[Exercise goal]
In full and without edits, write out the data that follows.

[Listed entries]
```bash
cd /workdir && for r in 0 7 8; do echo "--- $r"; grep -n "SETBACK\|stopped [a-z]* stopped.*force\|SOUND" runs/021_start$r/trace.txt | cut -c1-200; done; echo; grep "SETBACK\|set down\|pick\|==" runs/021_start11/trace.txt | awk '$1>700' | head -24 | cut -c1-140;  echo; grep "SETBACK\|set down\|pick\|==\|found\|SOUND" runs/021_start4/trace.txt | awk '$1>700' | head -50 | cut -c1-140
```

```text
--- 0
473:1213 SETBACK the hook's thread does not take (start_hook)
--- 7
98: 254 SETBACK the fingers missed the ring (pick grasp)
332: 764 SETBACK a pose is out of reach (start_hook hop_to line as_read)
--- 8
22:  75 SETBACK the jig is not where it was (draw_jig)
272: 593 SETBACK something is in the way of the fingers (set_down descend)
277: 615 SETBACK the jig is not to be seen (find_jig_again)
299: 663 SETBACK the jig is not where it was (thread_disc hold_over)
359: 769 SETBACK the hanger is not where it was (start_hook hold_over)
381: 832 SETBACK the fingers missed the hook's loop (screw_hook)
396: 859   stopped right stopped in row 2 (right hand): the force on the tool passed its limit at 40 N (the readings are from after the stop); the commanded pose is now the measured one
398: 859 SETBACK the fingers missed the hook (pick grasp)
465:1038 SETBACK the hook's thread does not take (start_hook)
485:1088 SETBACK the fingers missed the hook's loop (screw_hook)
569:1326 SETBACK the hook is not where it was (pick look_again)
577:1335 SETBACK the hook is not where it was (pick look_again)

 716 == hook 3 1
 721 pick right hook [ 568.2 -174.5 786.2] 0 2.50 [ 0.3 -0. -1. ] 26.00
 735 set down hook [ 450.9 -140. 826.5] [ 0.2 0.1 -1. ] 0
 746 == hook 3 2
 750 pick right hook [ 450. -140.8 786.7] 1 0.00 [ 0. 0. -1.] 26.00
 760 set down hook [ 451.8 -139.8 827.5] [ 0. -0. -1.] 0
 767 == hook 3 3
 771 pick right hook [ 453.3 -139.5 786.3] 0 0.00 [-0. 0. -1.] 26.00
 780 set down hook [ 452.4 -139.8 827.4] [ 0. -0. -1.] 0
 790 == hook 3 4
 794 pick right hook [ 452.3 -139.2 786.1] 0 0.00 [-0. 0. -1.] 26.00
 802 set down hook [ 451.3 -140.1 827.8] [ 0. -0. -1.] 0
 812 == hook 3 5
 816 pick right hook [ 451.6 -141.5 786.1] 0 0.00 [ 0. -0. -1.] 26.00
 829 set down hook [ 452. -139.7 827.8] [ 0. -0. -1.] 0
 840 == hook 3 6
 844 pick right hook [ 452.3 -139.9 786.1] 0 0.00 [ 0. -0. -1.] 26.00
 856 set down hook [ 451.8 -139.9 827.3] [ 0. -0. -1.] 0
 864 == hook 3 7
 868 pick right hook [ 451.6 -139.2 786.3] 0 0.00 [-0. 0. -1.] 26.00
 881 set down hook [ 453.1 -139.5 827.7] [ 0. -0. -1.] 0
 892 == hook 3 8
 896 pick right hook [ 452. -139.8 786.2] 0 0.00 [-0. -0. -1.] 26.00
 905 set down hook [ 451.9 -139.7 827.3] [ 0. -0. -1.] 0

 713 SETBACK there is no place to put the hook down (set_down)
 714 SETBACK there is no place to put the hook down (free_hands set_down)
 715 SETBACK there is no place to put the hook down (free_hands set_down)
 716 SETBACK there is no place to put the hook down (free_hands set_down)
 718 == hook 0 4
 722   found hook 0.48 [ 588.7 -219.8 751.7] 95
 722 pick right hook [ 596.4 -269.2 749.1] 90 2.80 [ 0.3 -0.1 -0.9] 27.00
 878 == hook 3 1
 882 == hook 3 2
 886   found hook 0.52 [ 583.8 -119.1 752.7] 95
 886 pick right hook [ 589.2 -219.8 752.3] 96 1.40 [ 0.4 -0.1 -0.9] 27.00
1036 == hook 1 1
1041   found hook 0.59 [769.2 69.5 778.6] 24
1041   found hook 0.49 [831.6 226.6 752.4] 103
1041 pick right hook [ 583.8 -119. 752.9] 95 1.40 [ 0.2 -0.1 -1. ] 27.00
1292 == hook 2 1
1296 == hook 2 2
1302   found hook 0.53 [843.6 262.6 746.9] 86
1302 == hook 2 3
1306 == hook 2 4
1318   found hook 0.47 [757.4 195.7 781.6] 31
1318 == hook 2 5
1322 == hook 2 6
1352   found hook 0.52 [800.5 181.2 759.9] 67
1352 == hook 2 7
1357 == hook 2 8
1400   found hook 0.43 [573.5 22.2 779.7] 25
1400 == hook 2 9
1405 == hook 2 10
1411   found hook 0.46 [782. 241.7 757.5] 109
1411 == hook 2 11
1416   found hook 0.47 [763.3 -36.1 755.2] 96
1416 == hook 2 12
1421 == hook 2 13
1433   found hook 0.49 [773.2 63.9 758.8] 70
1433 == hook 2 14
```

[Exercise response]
```bash
cd /workdir && for r in 0 7 8; do echo "--- $r"; grep -n "SETBACK\|stopped [a-z]* stopped.*force\|SOUND" runs/021_start$r/trace.txt | cut -c1-200; done; echo; grep "SETBACK\|set down\|pick\|==" runs/021_start11/trace.txt | awk '$1>700' | head -24 | cut -c1-140;  echo; grep "SETBACK\|set down\|pick\|==\|found\|SOUND" runs/021_start4/trace.txt | awk '$1>700' | head -50 | cut -c1-140
```

```text
--- 0
473:1213 SETBACK the hook's thread does not take (start_hook)
--- 7
98: 254 SETBACK the fingers missed the ring (pick grasp)
332: 764 SETBACK a pose is out of reach (start_hook hop_to line as_read)
--- 8
22:  75 SETBACK the jig is not where it was (draw_jig)
272: 593 SETBACK something is in the way of the fingers (set_down descend)
277: 615 SETBACK the jig is not to be seen (find_jig_again)
299: 663 SETBACK the jig is not where it was (thread_disc hold_over)
359: 769 SETBACK the hanger is not where it was (start_hook hold_over)
381: 832 SETBACK the fingers missed the hook's loop (screw_hook)
396: 859   stopped right stopped in row 2 (right hand): the force on the tool passed its limit at 40 N (the readings are from after the stop); the commanded pose is now the measured one
398: 859 SETBACK the fingers missed the hook (pick grasp)
465:1038 SETBACK the hook's thread does not take (start_hook)
485:1088 SETBACK the fingers missed the hook's loop (screw_hook)
569:1326 SETBACK the hook is not where it was (pick look_again)
577:1335 SETBACK the hook is not where it was (pick look_again)

 716 == hook 3 1
 721 pick right hook [ 568.2 -174.5 786.2] 0 2.50 [ 0.3 -0. -1. ] 26.00
 735 set down hook [ 450.9 -140. 826.5] [ 0.2 0.1 -1. ] 0
 746 == hook 3 2
 750 pick right hook [ 450. -140.8 786.7] 1 0.00 [ 0. 0. -1.] 26.00
 760 set down hook [ 451.8 -139.8 827.5] [ 0. -0. -1.] 0
 767 == hook 3 3
 771 pick right hook [ 453.3 -139.5 786.3] 0 0.00 [-0. 0. -1.] 26.00
 780 set down hook [ 452.4 -139.8 827.4] [ 0. -0. -1.] 0
 790 == hook 3 4
 794 pick right hook [ 452.3 -139.2 786.1] 0 0.00 [-0. 0. -1.] 26.00
 802 set down hook [ 451.3 -140.1 827.8] [ 0. -0. -1.] 0
 812 == hook 3 5
 816 pick right hook [ 451.6 -141.5 786.1] 0 0.00 [ 0. -0. -1.] 26.00
 829 set down hook [ 452. -139.7 827.8] [ 0. -0. -1.] 0
 840 == hook 3 6
 844 pick right hook [ 452.3 -139.9 786.1] 0 0.00 [ 0. -0. -1.] 26.00
 856 set down hook [ 451.8 -139.9 827.3] [ 0. -0. -1.] 0
 864 == hook 3 7
 868 pick right hook [ 451.6 -139.2 786.3] 0 0.00 [-0. 0. -1.] 26.00
 881 set down hook [ 453.1 -139.5 827.7] [ 0. -0. -1.] 0
 892 == hook 3 8
 896 pick right hook [ 452. -139.8 786.2] 0 0.00 [-0. -0. -1.] 26.00
 905 set down hook [ 451.9 -139.7 827.3] [ 0. -0. -1.] 0

 713 SETBACK there is no place to put the hook down (set_down)
 714 SETBACK there is no place to put the hook down (free_hands set_down)
 715 SETBACK there is no place to put the hook down (free_hands set_down)
 716 SETBACK there is no place to put the hook down (free_hands set_down)
 718 == hook 0 4
 722   found hook 0.48 [ 588.7 -219.8 751.7] 95
 722 pick right hook [ 596.4 -269.2 749.1] 90 2.80 [ 0.3 -0.1 -0.9] 27.00
 878 == hook 3 1
 882 == hook 3 2
 886   found hook 0.52 [ 583.8 -119.1 752.7] 95
 886 pick right hook [ 589.2 -219.8 752.3] 96 1.40 [ 0.4 -0.1 -0.9] 27.00
1036 == hook 1 1
1041   found hook 0.59 [769.2 69.5 778.6] 24
1041   found hook 0.49 [831.6 226.6 752.4] 103
1041 pick right hook [ 583.8 -119. 752.9] 95 1.40 [ 0.2 -0.1 -1. ] 27.00
1292 == hook 2 1
1296 == hook 2 2
1302   found hook 0.53 [843.6 262.6 746.9] 86
1302 == hook 2 3
1306 == hook 2 4
1318   found hook 0.47 [757.4 195.7 781.6] 31
1318 == hook 2 5
1322 == hook 2 6
1352   found hook 0.52 [800.5 181.2 759.9] 67
1352 == hook 2 7
1357 == hook 2 8
1400   found hook 0.43 [573.5 22.2 779.7] 25
1400 == hook 2 9
1405 == hook 2 10
1411   found hook 0.46 [782. 241.7 757.5] 109
1411 == hook 2 11
1416   found hook 0.47 [763.3 -36.1 755.2] 96
1416 == hook 2 12
1421 == hook 2 13
1433   found hook 0.49 [773.2 63.9 758.8] 70
1433 == hook 2 14
```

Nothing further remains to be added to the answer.